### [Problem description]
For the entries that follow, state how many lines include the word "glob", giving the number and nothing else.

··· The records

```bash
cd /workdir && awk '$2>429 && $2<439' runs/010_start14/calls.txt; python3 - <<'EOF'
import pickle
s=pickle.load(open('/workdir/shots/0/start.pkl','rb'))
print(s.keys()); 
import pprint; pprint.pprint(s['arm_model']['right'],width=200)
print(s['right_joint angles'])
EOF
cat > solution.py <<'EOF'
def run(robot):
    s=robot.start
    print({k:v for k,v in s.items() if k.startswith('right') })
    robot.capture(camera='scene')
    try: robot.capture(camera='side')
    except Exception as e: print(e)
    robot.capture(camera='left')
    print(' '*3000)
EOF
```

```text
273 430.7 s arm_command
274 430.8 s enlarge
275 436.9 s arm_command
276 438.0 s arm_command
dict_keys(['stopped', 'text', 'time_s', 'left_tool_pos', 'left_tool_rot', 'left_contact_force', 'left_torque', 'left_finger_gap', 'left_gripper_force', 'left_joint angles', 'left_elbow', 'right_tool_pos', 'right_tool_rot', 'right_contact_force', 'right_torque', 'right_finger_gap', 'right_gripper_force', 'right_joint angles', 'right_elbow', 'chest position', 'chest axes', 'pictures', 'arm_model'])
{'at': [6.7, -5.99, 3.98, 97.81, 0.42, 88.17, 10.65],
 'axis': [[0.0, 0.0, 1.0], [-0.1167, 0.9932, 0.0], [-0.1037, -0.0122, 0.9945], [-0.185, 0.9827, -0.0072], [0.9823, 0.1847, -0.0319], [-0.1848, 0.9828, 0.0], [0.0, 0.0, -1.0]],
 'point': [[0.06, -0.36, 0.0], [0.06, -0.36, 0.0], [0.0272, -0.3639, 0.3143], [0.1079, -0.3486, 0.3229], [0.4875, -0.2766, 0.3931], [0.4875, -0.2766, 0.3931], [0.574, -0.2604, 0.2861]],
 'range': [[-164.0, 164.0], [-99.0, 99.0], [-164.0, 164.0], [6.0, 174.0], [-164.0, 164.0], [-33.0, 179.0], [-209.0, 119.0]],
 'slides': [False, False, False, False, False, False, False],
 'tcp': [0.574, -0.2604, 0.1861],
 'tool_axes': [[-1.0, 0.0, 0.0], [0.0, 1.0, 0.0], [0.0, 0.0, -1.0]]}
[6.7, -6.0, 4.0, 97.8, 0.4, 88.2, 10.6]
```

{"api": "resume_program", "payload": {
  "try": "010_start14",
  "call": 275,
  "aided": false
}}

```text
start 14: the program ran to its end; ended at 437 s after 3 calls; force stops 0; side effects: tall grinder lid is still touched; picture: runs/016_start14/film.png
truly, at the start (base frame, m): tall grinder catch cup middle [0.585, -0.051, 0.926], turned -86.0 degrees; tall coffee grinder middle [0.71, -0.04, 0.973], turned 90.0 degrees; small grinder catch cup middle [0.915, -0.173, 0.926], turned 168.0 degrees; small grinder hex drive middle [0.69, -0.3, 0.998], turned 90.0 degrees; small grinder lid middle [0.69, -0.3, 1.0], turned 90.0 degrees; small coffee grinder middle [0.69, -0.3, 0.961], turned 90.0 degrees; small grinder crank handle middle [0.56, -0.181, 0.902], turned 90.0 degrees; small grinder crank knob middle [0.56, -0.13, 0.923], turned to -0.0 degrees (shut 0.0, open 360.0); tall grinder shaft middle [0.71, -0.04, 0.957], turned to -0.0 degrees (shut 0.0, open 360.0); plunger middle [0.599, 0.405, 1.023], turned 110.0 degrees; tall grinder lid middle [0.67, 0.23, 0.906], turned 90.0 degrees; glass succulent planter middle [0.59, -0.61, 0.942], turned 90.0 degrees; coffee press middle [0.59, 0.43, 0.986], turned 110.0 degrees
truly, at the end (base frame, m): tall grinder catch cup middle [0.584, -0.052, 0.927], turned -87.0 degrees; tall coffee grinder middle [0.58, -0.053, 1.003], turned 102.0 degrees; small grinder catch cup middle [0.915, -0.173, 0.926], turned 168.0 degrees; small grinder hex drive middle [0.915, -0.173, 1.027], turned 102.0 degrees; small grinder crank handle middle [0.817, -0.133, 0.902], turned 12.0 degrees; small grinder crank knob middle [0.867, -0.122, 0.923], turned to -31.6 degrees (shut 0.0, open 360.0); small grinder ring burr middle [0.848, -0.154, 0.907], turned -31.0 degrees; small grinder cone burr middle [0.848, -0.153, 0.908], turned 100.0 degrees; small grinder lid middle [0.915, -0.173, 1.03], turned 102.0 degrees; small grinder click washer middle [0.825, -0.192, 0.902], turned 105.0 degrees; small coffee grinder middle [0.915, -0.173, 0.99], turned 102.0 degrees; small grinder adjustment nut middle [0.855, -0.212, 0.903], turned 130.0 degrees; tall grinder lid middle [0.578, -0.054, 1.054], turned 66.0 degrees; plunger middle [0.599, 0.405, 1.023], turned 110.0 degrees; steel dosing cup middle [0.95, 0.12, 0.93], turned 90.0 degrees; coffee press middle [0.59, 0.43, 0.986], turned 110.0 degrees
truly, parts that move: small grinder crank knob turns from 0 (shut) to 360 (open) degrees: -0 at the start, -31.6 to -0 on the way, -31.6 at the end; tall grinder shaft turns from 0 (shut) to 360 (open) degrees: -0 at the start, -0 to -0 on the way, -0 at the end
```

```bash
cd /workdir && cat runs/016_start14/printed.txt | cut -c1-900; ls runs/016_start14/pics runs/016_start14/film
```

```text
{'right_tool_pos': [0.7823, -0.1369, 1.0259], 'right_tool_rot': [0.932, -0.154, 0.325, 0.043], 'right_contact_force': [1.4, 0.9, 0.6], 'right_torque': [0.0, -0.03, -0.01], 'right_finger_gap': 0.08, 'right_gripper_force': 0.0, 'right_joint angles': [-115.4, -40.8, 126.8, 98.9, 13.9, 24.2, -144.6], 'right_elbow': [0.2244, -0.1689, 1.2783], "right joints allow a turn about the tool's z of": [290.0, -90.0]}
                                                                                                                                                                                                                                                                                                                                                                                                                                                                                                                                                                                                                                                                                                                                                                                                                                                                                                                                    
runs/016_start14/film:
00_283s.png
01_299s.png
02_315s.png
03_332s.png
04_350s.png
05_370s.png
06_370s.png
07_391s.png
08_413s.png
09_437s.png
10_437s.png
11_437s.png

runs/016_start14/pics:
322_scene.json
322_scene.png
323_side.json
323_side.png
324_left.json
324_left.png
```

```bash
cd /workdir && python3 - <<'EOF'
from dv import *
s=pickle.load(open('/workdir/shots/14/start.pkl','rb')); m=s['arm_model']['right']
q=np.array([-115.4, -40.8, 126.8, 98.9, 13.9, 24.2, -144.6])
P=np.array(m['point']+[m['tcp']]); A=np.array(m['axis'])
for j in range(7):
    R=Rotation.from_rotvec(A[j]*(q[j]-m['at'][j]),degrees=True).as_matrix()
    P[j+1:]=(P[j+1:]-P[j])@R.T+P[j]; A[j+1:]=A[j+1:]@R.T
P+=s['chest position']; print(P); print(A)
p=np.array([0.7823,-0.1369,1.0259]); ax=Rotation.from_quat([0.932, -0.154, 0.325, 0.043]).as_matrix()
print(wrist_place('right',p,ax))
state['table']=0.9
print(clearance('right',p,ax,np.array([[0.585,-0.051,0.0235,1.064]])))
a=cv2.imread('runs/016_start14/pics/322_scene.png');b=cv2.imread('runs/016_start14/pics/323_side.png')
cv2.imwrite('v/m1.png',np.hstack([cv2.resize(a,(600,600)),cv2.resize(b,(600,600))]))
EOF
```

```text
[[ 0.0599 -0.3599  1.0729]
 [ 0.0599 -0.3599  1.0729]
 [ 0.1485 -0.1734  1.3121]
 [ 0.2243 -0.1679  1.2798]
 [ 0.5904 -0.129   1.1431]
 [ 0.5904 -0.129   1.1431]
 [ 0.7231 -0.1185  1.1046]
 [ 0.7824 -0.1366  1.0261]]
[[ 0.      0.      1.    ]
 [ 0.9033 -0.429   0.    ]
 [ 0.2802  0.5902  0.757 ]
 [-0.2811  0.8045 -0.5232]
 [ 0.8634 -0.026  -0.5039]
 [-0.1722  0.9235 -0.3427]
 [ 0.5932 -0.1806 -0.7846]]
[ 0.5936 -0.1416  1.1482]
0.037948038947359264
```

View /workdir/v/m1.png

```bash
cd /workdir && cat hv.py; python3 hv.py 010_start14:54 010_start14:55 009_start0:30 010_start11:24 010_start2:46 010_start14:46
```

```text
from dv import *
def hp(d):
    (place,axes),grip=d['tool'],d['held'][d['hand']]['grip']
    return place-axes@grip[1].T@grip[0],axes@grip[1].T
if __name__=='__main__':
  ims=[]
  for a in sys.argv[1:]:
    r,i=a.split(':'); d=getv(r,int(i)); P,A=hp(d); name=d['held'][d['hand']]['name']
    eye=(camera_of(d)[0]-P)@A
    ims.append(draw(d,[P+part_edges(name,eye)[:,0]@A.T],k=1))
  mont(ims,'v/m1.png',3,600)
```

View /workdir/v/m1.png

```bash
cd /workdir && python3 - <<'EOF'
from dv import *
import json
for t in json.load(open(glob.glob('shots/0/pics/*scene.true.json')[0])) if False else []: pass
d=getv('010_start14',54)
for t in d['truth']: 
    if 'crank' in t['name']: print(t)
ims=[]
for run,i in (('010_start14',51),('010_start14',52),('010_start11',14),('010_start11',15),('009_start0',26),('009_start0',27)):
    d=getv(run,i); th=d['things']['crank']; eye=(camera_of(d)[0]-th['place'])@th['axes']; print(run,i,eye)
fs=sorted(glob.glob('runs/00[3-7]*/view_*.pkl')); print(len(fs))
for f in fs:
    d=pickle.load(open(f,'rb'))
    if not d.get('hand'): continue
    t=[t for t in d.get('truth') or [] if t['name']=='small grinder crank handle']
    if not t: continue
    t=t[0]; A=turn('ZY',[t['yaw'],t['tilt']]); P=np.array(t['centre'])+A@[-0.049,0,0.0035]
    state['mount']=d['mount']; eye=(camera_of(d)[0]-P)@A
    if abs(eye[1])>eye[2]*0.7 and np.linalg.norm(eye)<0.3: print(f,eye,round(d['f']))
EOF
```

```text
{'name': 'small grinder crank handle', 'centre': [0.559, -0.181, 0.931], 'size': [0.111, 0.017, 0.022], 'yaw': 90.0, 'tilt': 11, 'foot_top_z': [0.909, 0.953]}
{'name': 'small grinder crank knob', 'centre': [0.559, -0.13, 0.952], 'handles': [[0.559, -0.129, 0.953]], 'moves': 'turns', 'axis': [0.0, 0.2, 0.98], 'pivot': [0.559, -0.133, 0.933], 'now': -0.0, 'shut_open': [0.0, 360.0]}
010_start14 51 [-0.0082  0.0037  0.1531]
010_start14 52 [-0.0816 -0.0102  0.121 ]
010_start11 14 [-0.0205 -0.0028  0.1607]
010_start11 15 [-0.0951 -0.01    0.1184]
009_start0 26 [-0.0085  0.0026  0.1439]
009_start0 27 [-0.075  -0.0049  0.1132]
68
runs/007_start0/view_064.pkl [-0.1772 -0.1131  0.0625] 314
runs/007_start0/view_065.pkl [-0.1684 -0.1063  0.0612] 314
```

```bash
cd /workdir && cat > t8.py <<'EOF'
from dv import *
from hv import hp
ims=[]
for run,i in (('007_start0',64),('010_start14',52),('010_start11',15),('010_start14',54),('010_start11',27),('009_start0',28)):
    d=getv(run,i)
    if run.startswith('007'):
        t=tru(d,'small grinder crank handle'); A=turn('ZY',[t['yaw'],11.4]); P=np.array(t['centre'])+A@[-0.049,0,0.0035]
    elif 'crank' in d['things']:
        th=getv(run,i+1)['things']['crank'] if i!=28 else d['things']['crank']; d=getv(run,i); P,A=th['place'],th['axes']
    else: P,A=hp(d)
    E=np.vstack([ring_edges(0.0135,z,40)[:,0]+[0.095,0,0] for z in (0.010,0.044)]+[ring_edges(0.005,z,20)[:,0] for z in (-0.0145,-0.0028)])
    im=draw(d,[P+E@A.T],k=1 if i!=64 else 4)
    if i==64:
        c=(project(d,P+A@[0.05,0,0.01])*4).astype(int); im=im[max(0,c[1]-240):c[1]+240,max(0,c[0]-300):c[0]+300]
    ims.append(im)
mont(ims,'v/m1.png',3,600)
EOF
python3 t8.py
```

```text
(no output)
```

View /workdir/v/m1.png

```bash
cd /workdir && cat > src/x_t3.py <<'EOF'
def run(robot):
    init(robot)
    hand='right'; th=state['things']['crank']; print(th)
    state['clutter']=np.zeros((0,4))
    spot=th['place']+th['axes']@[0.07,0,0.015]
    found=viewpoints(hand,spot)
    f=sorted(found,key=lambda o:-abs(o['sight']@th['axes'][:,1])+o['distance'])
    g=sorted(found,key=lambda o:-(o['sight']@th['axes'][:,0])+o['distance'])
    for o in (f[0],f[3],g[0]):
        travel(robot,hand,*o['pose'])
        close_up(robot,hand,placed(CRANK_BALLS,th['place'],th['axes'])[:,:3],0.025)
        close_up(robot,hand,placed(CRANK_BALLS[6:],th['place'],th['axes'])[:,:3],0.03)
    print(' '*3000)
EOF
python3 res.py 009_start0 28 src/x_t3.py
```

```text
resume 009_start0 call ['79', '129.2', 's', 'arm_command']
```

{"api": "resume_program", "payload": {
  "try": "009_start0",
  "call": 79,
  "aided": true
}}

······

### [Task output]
2